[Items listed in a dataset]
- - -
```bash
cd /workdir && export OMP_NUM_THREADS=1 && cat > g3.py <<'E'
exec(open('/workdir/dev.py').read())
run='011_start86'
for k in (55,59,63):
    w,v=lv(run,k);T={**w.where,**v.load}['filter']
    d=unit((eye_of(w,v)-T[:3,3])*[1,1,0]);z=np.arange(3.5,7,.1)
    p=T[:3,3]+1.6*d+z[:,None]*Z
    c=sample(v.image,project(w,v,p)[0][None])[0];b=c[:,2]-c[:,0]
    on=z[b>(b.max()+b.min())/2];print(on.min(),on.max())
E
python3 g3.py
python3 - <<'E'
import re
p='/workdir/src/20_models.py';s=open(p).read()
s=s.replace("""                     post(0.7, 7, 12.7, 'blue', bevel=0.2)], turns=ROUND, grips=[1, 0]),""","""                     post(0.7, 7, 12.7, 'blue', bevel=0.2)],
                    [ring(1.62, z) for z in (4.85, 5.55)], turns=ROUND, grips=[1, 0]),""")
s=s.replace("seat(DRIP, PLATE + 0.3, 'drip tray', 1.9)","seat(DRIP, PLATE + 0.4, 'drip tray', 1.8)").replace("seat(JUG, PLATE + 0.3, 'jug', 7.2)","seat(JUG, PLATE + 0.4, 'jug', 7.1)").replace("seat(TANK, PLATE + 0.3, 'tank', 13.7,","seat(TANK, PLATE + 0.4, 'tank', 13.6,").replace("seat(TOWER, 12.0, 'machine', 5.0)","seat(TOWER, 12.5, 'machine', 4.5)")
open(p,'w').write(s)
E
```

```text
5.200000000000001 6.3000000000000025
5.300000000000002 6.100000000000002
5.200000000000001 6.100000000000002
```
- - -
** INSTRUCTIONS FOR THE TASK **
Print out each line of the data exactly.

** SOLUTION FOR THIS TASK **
```bash
cd /workdir && export OMP_NUM_THREADS=1 && cat > g3.py <<'E'
exec(open('/workdir/dev.py').read())
run='011_start86'
for k in (55,59,63):
    w,v=lv(run,k);T={**w.where,**v.load}['filter']
    d=unit((eye_of(w,v)-T[:3,3])*[1,1,0]);z=np.arange(3.5,7,.1)
    p=T[:3,3]+1.6*d+z[:,None]*Z
    c=sample(v.image,project(w,v,p)[0][None])[0];b=c[:,2]-c[:,0]
    on=z[b>(b.max()+b.min())/2];print(on.min(),on.max())
E
python3 g3.py
python3 - <<'E'
import re
p='/workdir/src/20_models.py';s=open(p).read()
s=s.replace("""                     post(0.7, 7, 12.7, 'blue', bevel=0.2)], turns=ROUND, grips=[1, 0]),""","""                     post(0.7, 7, 12.7, 'blue', bevel=0.2)],
                    [ring(1.62, z) for z in (4.85, 5.55)], turns=ROUND, grips=[1, 0]),""")
s=s.replace("seat(DRIP, PLATE + 0.3, 'drip tray', 1.9)","seat(DRIP, PLATE + 0.4, 'drip tray', 1.8)").replace("seat(JUG, PLATE + 0.3, 'jug', 7.2)","seat(JUG, PLATE + 0.4, 'jug', 7.1)").replace("seat(TANK, PLATE + 0.3, 'tank', 13.7,","seat(TANK, PLATE + 0.4, 'tank', 13.6,").replace("seat(TOWER, 12.0, 'machine', 5.0)","seat(TOWER, 12.5, 'machine', 4.5)")
open(p,'w').write(s)
E
```

```text
5.200000000000001 6.3000000000000025
5.300000000000002 6.100000000000002
5.200000000000001 6.100000000000002
```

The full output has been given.